Every time electricity flows through a cable, some of the energy is lost, usually as heat. Researchers have therefore spent decades searching for materials that can conduct electricity without these losses. This is what so-called superconductors could one day make possible. A research team involving the Helmholtz-Zentrum Dresden-Rossendorf (HZDR) has now developed a new method to study particularly promising candidates in greater detail under extreme conditions.
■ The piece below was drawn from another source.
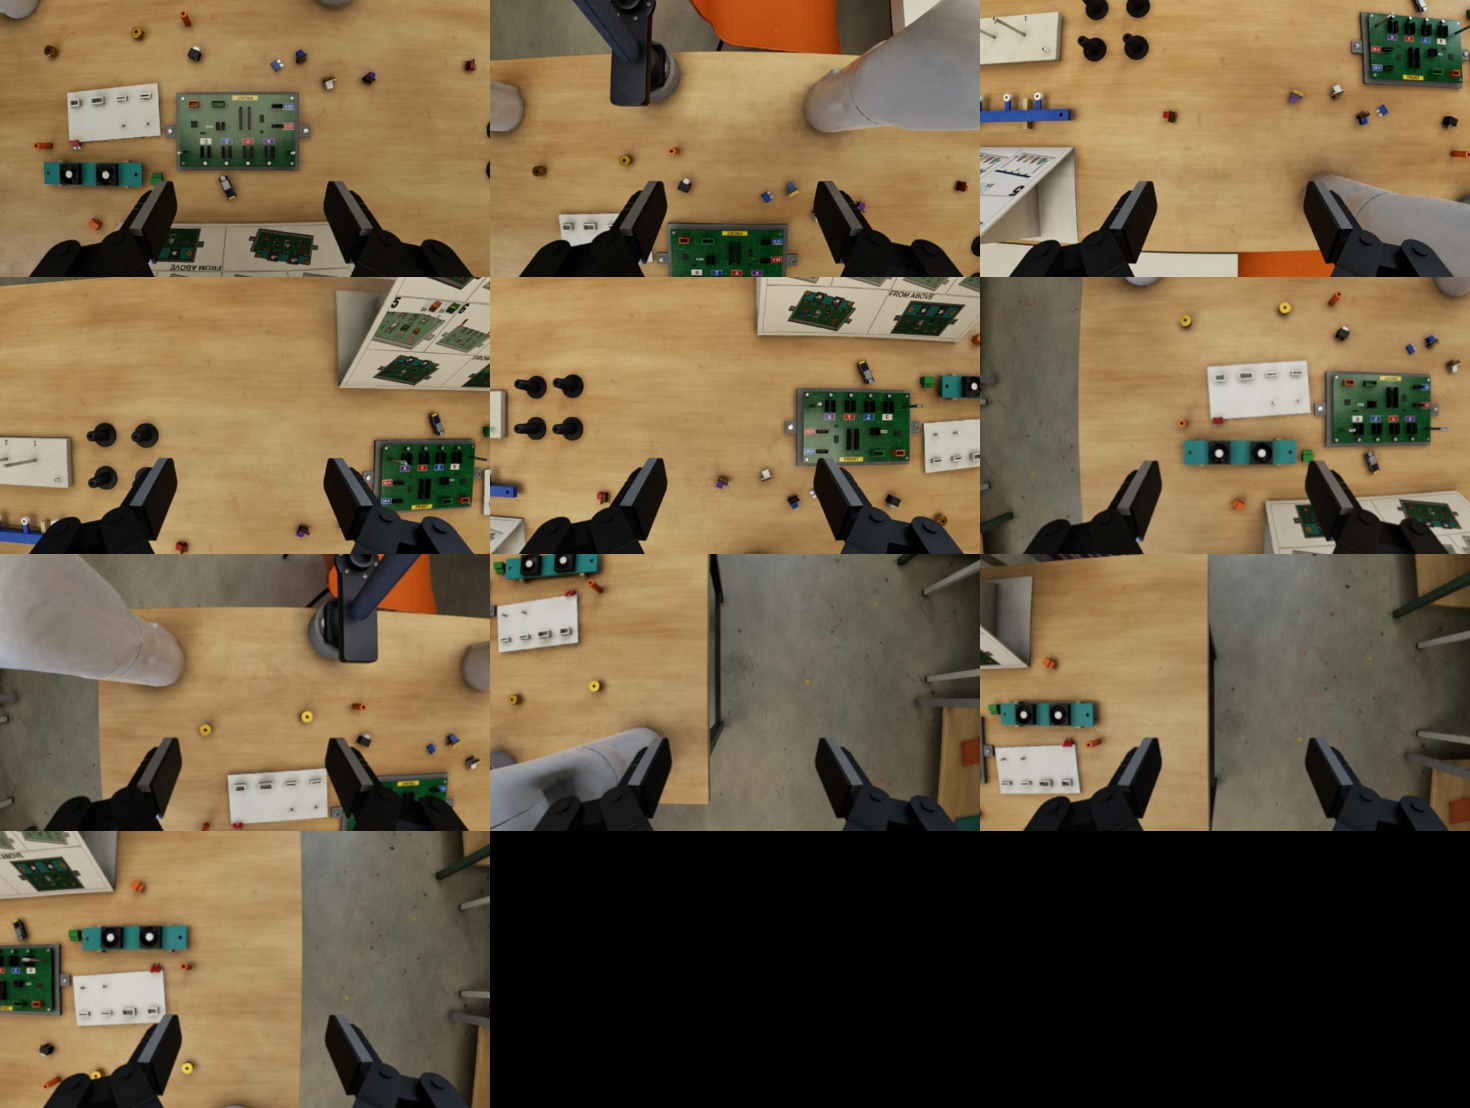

Superconductors are materials in which electrical resistance disappears completely below a certain temperature. Electric current can then flow without losses. The problem is that most known superconductors only work at extremely low temperatures, far below minus 130 degrees Celsius. This makes technical applications expensive and difficult, especially for large-scale systems such as power grids.
Magnetic miniature lenses for tiny samples
This is where the new method comes in. The researchers used so-called Lenz lenses — tiny metallic structures that act like magnetic magnifying glasses. They focus measurement signals precisely onto the microscopic sample trapped between the diamonds. “We had to focus the high-frequency fields exactly where the sample is located between the diamonds — within an area only a few tens of micrometres across, smaller than the diameter of a human hair,” explains Florian Bärtl from the Dresden High Magnetic Field Laboratory at the HZDR.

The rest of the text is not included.